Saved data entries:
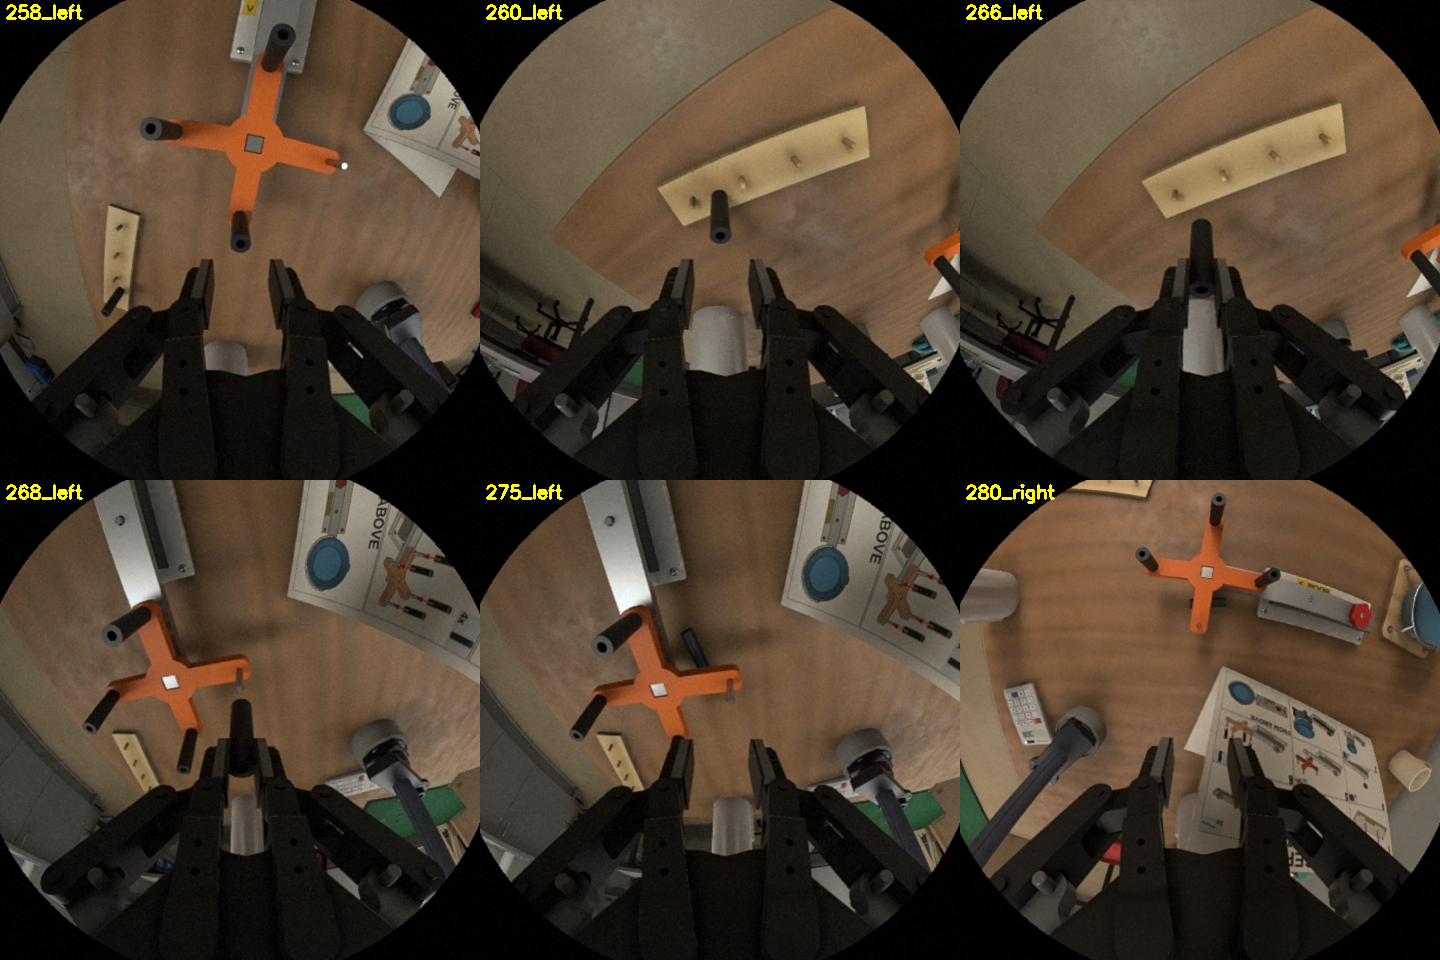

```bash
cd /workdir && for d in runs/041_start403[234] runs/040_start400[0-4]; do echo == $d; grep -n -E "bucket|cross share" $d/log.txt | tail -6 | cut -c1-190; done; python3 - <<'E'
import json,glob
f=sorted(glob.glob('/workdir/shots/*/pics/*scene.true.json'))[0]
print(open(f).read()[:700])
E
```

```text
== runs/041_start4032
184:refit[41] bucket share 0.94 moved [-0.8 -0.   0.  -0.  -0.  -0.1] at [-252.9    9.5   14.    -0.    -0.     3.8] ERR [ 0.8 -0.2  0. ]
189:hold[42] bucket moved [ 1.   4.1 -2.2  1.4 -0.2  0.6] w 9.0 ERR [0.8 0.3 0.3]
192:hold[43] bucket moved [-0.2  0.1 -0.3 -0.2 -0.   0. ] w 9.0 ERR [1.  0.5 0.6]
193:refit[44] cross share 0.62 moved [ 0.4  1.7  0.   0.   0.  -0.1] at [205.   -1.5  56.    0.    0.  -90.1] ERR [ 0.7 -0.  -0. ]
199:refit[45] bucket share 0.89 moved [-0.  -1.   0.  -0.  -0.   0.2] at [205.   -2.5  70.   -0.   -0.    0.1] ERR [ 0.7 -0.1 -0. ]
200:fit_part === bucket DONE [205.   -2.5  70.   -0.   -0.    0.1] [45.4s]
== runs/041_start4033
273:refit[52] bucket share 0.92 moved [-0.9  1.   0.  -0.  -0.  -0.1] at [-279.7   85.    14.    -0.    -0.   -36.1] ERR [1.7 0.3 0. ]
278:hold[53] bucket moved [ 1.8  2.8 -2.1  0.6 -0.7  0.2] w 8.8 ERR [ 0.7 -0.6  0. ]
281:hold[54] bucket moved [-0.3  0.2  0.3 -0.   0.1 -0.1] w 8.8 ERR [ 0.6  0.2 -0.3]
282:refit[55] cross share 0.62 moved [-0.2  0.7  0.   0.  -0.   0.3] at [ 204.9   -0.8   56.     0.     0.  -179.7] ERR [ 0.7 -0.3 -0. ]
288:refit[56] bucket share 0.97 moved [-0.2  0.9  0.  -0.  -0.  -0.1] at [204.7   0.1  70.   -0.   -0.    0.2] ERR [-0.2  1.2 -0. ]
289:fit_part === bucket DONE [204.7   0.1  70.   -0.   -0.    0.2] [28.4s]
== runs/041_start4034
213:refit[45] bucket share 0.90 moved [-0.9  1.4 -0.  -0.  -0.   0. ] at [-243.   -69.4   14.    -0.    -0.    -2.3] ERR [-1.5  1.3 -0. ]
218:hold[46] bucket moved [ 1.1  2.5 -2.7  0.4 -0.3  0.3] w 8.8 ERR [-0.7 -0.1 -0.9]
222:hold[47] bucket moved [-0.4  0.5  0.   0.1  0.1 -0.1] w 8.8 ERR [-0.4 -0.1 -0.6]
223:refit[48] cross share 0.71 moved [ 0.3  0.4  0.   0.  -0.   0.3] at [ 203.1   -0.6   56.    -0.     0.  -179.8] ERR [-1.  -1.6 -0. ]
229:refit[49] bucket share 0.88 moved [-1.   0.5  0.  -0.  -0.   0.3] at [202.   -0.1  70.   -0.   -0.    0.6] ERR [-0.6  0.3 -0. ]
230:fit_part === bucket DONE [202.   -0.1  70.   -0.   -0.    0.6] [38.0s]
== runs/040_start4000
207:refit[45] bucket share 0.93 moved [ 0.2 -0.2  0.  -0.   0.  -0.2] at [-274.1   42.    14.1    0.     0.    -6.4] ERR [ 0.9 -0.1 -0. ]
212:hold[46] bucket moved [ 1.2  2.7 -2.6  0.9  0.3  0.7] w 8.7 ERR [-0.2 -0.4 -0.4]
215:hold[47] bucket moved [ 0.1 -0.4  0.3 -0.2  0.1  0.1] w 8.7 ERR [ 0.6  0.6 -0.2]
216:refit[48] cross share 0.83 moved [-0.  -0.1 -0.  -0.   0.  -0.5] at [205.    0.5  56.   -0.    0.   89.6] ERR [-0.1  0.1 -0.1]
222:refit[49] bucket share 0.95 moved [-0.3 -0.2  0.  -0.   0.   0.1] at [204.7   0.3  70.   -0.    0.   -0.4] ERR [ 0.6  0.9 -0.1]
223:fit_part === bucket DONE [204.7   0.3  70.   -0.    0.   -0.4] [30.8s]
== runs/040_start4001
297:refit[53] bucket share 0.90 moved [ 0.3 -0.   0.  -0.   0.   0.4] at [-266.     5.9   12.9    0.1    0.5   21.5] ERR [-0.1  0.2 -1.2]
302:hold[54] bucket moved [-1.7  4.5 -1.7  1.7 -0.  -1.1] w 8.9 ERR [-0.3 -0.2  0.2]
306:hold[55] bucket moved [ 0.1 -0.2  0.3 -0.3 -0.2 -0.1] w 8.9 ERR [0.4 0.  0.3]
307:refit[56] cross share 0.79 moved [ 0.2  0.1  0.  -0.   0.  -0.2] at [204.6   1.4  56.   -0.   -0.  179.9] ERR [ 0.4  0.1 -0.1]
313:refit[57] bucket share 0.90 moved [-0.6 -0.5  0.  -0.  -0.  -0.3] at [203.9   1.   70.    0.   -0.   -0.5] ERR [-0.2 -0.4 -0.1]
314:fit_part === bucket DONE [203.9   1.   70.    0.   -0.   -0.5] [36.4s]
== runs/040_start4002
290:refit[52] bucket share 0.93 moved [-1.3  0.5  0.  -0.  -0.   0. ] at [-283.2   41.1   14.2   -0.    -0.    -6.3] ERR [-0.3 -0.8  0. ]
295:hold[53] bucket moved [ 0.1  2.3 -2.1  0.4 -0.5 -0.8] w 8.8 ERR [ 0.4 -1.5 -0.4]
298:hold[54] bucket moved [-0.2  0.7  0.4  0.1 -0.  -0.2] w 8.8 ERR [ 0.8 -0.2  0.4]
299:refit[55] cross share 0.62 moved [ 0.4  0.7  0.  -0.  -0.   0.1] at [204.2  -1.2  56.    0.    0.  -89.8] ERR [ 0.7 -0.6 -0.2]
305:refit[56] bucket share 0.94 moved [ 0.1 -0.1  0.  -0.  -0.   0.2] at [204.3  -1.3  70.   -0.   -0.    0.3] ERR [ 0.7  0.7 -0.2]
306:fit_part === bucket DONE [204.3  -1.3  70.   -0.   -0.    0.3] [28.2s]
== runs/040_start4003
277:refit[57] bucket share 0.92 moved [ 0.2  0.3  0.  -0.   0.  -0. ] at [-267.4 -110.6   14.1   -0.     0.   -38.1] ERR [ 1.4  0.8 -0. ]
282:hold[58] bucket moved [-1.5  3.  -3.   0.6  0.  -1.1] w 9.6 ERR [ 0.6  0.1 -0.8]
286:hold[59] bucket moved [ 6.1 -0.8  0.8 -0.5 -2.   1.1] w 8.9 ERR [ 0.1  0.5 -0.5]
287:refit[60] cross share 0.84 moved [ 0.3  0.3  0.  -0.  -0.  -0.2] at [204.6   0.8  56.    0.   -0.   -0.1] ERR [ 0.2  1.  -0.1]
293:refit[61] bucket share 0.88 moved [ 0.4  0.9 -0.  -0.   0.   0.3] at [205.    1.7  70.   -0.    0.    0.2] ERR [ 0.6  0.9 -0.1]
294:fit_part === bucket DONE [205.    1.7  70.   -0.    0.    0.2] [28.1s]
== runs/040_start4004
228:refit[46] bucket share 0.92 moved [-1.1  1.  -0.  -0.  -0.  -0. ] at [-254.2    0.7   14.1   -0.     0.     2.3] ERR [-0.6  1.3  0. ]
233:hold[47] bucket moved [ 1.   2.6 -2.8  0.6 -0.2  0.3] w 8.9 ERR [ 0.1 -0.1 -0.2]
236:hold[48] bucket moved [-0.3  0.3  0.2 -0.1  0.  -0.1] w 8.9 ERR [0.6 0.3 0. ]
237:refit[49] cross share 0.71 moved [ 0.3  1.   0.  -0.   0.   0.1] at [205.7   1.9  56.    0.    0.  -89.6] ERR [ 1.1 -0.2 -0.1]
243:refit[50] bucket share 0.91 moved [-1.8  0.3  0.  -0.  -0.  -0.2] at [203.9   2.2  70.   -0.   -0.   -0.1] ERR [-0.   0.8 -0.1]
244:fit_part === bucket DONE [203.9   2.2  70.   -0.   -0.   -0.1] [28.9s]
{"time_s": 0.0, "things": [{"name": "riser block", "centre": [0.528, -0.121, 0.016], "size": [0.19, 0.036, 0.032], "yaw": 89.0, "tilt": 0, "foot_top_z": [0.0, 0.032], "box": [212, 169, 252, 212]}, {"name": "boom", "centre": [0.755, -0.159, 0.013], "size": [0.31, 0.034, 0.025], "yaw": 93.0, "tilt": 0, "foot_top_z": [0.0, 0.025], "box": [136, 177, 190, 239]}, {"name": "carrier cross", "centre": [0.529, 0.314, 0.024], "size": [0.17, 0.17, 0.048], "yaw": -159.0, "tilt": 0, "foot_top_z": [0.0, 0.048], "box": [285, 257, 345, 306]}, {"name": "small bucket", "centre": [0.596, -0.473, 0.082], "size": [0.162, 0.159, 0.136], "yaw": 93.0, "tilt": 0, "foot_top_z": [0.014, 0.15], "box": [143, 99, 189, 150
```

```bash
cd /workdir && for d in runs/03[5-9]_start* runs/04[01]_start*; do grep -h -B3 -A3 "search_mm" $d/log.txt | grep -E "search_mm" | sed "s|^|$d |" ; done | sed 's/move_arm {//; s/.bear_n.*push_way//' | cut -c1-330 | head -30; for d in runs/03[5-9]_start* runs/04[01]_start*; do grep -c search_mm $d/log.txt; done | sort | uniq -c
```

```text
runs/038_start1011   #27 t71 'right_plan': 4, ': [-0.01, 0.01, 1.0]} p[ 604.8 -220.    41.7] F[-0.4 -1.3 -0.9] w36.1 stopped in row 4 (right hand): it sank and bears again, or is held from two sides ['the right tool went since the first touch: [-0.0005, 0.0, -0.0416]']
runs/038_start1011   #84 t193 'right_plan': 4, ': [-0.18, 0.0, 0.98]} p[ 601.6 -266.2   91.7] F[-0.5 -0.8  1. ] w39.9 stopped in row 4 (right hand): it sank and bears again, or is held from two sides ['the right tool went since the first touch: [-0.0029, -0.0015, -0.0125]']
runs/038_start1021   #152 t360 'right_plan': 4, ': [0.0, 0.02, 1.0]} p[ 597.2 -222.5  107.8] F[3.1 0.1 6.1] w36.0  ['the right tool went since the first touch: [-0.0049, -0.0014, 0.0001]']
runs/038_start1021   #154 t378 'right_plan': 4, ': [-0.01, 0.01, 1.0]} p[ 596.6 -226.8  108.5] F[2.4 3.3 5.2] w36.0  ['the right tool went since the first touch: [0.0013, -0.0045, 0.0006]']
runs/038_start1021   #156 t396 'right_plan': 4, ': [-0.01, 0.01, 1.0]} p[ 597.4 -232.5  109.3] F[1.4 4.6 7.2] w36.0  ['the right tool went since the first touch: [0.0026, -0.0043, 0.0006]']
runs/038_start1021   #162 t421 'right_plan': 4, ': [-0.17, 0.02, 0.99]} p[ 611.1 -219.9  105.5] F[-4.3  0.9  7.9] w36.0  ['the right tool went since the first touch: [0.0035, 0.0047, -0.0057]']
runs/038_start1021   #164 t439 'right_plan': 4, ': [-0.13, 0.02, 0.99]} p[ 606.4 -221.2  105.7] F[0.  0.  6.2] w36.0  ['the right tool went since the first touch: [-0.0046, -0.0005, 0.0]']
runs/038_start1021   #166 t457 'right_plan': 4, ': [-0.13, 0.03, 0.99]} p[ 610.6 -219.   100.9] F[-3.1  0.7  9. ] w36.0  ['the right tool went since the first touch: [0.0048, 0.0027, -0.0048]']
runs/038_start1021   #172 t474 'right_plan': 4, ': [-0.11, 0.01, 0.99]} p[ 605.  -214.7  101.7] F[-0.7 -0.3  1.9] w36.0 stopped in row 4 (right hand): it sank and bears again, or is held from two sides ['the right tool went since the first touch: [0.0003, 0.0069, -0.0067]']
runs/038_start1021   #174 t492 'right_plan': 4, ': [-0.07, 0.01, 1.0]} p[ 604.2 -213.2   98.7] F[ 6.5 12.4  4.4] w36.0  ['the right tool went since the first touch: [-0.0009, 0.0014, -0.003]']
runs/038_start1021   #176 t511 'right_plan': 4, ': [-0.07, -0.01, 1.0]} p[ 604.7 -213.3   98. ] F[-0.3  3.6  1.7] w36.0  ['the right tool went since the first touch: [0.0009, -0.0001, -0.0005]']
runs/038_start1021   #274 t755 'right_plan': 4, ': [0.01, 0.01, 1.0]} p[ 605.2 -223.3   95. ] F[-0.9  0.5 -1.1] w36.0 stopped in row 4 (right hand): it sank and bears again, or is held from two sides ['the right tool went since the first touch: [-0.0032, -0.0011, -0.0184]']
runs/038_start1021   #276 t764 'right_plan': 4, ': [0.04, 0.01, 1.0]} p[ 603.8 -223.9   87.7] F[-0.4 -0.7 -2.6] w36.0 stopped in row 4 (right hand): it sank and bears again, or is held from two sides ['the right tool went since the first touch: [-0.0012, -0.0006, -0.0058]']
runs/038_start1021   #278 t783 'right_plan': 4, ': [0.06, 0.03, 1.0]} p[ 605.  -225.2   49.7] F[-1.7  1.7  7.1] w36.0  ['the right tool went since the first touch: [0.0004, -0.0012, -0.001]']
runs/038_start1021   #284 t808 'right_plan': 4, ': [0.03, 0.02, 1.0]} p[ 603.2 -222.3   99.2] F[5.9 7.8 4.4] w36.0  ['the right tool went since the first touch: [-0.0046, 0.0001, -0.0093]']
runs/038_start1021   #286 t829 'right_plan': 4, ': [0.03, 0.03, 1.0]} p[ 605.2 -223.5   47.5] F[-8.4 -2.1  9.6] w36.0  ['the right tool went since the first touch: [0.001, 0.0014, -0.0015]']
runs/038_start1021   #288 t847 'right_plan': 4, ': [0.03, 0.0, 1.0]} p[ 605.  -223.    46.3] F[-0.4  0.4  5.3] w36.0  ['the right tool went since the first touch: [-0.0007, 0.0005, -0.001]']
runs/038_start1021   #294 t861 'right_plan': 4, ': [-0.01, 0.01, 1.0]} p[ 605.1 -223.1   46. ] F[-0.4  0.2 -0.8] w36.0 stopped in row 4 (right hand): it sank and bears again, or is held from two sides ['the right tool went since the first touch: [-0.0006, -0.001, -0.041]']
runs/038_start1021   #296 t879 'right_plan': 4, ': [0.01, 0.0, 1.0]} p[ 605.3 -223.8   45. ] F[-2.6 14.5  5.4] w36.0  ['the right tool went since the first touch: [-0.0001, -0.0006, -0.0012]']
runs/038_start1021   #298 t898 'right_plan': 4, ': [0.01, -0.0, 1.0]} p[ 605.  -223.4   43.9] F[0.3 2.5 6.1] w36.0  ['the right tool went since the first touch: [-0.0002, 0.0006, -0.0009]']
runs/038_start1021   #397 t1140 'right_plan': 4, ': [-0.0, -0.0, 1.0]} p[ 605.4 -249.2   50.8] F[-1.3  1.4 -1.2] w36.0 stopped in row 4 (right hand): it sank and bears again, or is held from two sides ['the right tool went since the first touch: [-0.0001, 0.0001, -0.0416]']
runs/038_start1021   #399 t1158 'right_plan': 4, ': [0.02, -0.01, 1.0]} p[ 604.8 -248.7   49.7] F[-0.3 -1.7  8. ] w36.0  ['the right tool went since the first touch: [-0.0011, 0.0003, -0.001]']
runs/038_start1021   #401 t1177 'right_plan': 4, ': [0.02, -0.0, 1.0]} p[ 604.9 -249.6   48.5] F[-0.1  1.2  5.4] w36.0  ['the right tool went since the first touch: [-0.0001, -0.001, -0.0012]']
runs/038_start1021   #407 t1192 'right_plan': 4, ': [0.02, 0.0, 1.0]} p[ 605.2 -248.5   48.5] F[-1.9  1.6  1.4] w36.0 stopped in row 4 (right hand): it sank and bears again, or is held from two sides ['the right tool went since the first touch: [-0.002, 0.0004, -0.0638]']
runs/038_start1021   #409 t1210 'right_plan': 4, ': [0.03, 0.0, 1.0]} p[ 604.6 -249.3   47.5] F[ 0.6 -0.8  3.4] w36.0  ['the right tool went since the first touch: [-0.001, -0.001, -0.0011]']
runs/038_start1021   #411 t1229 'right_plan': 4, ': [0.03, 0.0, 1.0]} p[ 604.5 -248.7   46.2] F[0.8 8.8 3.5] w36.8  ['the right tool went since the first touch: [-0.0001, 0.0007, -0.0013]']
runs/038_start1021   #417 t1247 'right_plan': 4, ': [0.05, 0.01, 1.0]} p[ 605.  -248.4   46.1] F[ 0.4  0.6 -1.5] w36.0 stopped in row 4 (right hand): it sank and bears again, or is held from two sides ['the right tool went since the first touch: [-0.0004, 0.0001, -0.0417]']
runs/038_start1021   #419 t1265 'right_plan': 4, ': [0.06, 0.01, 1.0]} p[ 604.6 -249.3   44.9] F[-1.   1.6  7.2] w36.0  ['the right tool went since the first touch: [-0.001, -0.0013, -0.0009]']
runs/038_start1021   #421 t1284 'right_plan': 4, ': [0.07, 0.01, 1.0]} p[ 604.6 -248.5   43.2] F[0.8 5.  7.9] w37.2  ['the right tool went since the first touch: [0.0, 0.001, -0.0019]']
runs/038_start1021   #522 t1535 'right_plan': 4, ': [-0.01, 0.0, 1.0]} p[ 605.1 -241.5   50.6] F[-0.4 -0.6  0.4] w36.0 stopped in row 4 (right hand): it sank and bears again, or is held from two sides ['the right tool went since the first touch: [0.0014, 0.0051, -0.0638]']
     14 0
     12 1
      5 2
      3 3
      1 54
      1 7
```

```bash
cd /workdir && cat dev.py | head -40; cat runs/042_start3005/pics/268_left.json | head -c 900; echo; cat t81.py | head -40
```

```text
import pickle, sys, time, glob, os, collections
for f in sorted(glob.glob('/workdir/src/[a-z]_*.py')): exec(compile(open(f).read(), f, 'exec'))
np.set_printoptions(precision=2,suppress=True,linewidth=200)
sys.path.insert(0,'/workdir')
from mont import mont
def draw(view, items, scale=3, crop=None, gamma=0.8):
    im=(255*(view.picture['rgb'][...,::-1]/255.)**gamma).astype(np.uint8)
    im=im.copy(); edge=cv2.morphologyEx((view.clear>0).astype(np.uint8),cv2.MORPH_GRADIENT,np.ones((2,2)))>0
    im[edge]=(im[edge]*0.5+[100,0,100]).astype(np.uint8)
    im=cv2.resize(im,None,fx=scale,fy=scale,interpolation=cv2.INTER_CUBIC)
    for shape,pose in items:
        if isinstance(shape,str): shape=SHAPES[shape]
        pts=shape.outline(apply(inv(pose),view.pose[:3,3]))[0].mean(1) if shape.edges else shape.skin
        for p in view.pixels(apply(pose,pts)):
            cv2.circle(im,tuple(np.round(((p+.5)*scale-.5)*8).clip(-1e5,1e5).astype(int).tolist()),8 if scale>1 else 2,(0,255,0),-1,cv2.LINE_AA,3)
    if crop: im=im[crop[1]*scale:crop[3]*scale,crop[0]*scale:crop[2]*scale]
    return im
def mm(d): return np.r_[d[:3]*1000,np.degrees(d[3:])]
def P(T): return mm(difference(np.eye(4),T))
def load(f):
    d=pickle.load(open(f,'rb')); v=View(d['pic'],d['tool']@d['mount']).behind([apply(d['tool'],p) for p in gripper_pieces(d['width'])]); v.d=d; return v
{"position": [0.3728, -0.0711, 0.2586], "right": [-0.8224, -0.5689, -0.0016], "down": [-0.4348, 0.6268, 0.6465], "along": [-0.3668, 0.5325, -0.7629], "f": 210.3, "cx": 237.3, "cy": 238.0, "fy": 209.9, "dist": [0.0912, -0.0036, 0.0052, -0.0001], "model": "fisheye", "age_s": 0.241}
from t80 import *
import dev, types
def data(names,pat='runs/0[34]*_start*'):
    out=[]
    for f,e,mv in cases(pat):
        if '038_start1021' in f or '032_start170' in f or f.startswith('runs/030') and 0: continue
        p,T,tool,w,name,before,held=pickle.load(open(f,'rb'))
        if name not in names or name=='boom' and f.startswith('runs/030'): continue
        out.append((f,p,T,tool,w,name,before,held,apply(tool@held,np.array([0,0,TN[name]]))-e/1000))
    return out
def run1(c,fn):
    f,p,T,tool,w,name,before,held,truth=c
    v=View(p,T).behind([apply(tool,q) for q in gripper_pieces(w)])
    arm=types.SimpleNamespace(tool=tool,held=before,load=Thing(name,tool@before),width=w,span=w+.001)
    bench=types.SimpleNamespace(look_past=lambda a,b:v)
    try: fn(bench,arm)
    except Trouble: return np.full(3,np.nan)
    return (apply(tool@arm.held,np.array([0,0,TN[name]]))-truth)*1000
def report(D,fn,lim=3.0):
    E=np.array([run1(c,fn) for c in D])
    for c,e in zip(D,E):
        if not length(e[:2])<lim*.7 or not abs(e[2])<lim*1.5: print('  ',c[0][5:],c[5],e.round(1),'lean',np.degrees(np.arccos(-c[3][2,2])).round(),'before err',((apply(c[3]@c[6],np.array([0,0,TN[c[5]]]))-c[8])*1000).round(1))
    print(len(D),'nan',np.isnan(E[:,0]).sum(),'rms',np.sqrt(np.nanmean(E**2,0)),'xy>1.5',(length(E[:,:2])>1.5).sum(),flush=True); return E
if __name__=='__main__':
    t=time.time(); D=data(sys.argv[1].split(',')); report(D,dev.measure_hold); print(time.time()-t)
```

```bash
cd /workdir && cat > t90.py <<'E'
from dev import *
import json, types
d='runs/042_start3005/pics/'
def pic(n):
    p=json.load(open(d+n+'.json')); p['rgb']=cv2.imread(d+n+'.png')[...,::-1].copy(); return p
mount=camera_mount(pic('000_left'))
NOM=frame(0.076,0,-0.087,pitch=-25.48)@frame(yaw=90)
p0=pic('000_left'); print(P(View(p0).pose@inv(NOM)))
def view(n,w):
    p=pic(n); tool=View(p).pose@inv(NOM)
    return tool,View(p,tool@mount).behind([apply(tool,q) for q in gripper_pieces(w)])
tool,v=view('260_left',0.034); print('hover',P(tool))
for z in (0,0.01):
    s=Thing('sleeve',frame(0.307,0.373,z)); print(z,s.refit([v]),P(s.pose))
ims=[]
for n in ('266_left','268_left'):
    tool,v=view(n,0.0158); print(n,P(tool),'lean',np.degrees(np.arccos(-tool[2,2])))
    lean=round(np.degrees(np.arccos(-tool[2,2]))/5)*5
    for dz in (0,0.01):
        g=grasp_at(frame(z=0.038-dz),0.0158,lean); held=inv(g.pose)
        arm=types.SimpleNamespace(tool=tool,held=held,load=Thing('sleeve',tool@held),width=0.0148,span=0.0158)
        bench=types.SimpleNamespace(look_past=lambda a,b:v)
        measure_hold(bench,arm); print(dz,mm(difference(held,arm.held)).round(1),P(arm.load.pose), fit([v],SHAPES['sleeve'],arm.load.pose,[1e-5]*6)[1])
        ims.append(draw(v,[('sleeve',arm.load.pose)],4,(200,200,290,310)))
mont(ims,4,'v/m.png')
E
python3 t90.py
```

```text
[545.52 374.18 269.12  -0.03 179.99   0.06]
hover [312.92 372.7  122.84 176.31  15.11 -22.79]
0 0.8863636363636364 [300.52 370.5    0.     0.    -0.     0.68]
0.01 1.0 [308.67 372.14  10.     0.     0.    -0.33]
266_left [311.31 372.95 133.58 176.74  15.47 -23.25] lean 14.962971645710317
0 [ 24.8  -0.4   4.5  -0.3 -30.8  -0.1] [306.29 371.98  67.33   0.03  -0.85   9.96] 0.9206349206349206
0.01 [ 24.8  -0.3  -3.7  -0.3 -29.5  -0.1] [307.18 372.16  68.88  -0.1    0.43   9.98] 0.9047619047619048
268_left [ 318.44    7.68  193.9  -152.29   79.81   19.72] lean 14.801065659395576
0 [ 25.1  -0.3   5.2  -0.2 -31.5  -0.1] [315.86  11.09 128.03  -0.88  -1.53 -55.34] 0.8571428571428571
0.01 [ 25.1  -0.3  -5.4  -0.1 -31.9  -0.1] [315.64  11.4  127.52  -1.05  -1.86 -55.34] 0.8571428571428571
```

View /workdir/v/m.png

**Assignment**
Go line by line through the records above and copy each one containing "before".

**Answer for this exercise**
        p,T,tool,w,name,before,held=pickle.load(open(f,'rb'))
        out.append((f,p,T,tool,w,name,before,held,apply(tool@held,np.array([0,0,TN[name]]))-e/1000))
    f,p,T,tool,w,name,before,held,truth=c
    arm=types.SimpleNamespace(tool=tool,held=before,load=Thing(name,tool@before),width=w,span=w+.001)
        if not length(e[:2])<lim*.7 or not abs(e[2])<lim*1.5: print('  ',c[0][5:],c[5],e.round(1),'lean',np.degrees(np.arccos(-c[3][2,2])).round(),'before err',((apply(c[3]@c[6],np.array([0,0,TN[c[5]]]))-c[8])*1000).round(1))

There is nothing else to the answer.